There's a lot of subjectivity to the "we can simulate the universe" variety of claim stated by the article, but I'd tend to forgive considerations of the scale of the entire universe in that claim. It should be obvious that simulating the trajectory of every last particle is straight up impossible. (Even in principle: you could probably even show outright impossibility on logical grounds with a diagonal argument a la the time hierarchy theorem.)
Instead I'd take it as meaning something like, "any slice of physical phenomena there is to observe in the universe, we can simulate given reasonable resources to do so." So, put an imaginary box around some reasonably isolated plot of reality, pick your precision and your time scale, and you could replicate what happens in that space with a "reasonable" computational resource overhead. That's what elevates the quantum simulation overhead objection to number 1 in my mind.

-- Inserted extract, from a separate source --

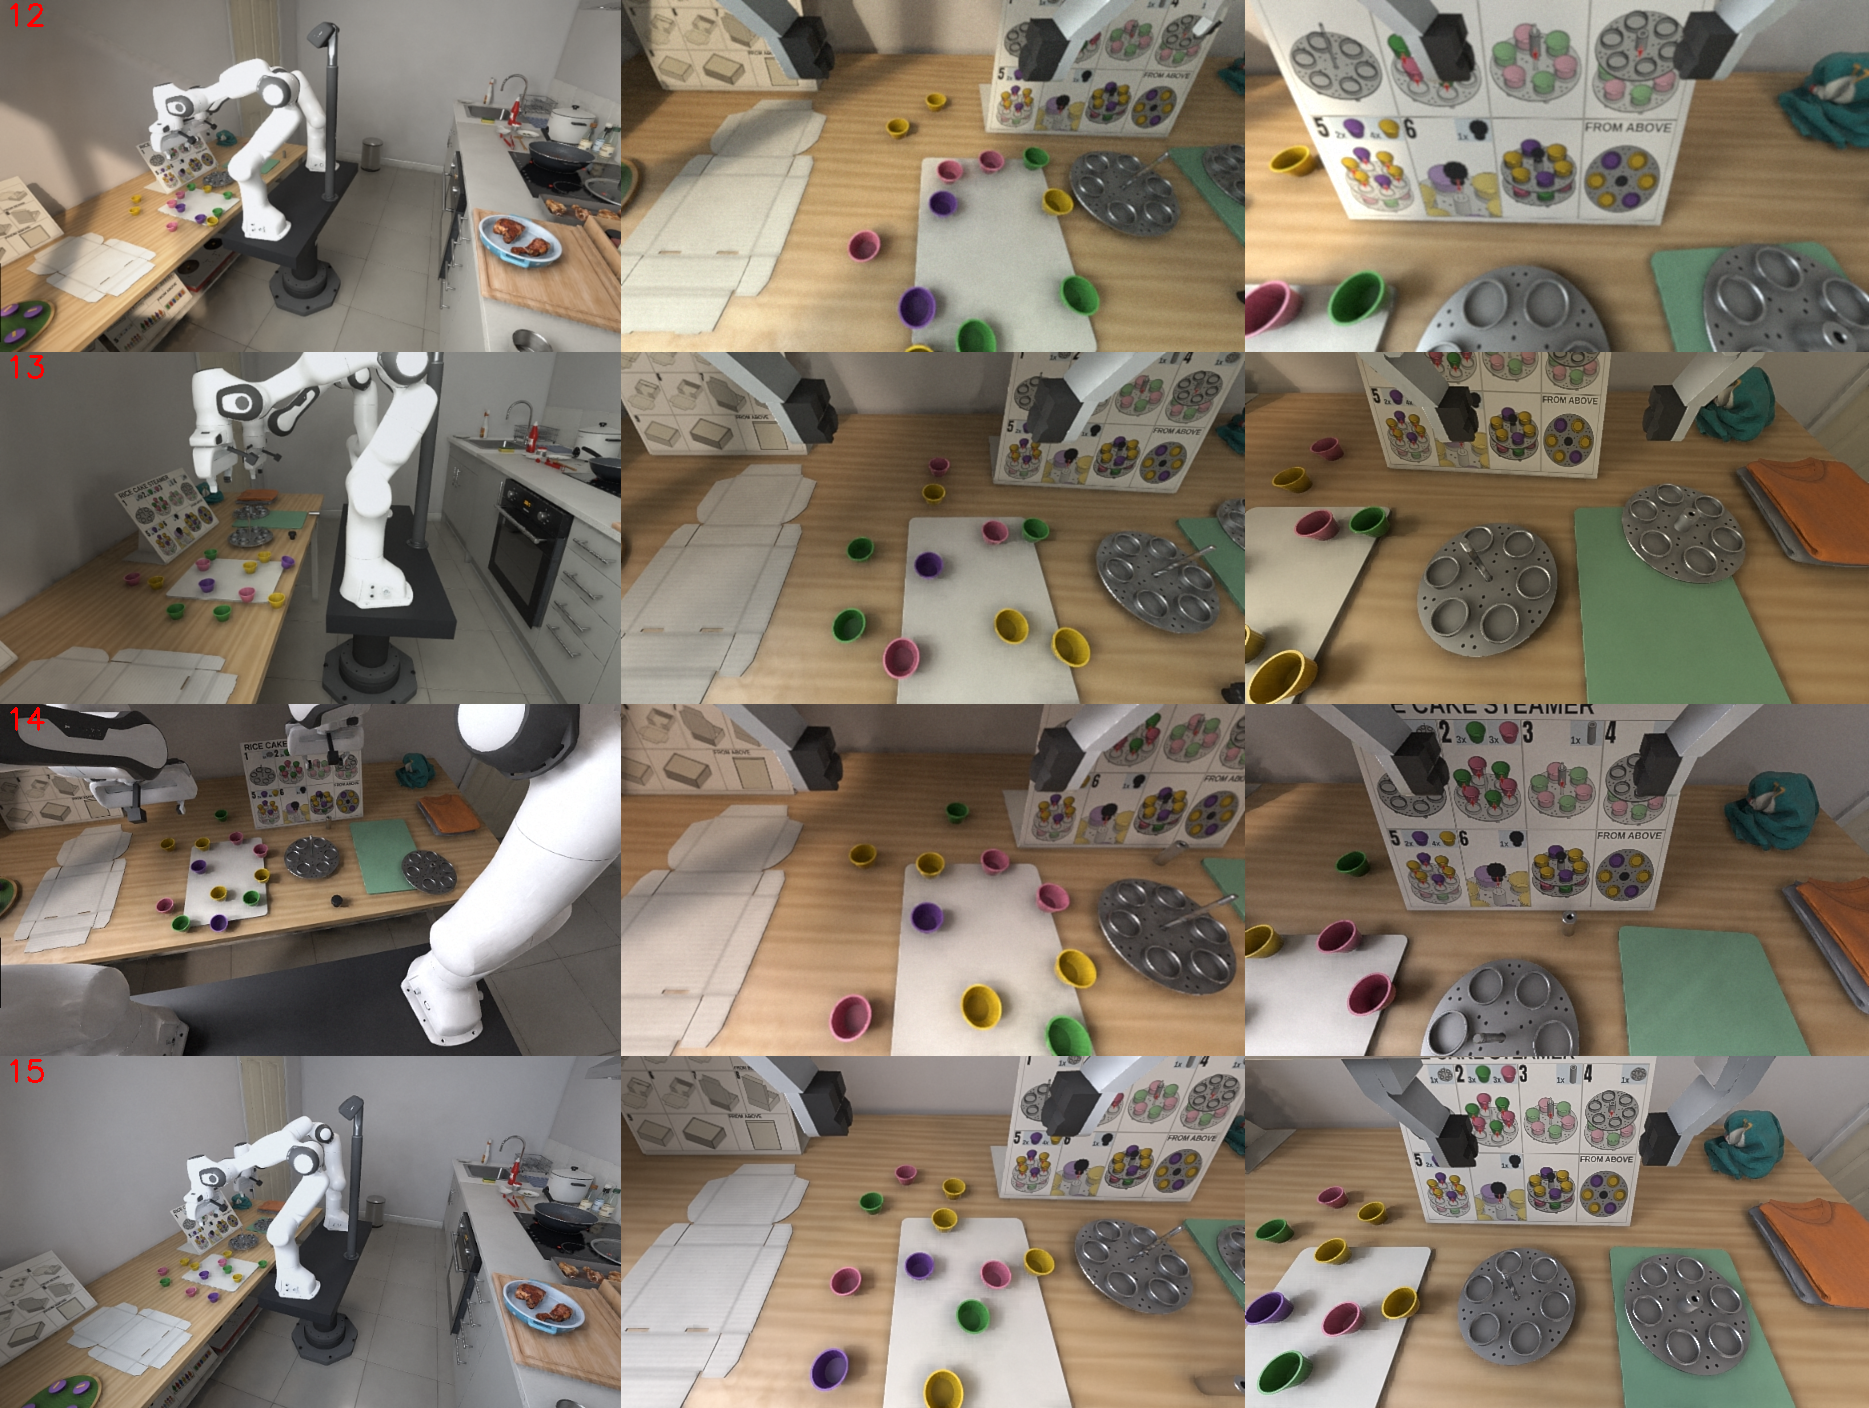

I ascribe a high likelihood that our universe is infinite in extent, so my answer would be ∞. But for any finite volume, the Bekenstein bound will give you an upper limit.
I may be incorrect but the radius of the upper bound of the Bekenstein bound would exceed the length of the lower bound of the whole universe. I came up with my number using the observable universe as the radius and the planck length as the volume. Your number would far exceed mine, I think.
Edit: Ah I'm reading this wrong. You are making the argument that an informational density that large would cause a singularity. You are correct, probably.
There are some assumptions that we can make about an upstream computers physics, things such as the Fundamental Constants. Not that the constants would be the same in upstream but that those constants need to be defined in order for a fine-tuned universe complex enough to have something like a computer.